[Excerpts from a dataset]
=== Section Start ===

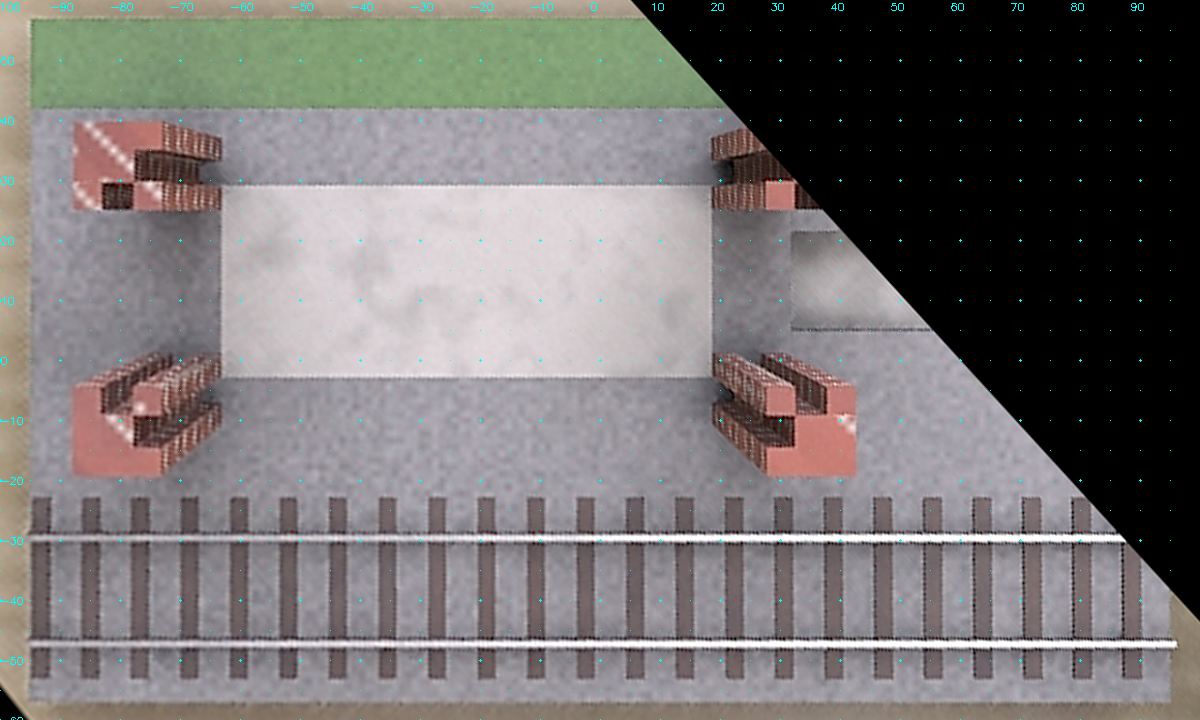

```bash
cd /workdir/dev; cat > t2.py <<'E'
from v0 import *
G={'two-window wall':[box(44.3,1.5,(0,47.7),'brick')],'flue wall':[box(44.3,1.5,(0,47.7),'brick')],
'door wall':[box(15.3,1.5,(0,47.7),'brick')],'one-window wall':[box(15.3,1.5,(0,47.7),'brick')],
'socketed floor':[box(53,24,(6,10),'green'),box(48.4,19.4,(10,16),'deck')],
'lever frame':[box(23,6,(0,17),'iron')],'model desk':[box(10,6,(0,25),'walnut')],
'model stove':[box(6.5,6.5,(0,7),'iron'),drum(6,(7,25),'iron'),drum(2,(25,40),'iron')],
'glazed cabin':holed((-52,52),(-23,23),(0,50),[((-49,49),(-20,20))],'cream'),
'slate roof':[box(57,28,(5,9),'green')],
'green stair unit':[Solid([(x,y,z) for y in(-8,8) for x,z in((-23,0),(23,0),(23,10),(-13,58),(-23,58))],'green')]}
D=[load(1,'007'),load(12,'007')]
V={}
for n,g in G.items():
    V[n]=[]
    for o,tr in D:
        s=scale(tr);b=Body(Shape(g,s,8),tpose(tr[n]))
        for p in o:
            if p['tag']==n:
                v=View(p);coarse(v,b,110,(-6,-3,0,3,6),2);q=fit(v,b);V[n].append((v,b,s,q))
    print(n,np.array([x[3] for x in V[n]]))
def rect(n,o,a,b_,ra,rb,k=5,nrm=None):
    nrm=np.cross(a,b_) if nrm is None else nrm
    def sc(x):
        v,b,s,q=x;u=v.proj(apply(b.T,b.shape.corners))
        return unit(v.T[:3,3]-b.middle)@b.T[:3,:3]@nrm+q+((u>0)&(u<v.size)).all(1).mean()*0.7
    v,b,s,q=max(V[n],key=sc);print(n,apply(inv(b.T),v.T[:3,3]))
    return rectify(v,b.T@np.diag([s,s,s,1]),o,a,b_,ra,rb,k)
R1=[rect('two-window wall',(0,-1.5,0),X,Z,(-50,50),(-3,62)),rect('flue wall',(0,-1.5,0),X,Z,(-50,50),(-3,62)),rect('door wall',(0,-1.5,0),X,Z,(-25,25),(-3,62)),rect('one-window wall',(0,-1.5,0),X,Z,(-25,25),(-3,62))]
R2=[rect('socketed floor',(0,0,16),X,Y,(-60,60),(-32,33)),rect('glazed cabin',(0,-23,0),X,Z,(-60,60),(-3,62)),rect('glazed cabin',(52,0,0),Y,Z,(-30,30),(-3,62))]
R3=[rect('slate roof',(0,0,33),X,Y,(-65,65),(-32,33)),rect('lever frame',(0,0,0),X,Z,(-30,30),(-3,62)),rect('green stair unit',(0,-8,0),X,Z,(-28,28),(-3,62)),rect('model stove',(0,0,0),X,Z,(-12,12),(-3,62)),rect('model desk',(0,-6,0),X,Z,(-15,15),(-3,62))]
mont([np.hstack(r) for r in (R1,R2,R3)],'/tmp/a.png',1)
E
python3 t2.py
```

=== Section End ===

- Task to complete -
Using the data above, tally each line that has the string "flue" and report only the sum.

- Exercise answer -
2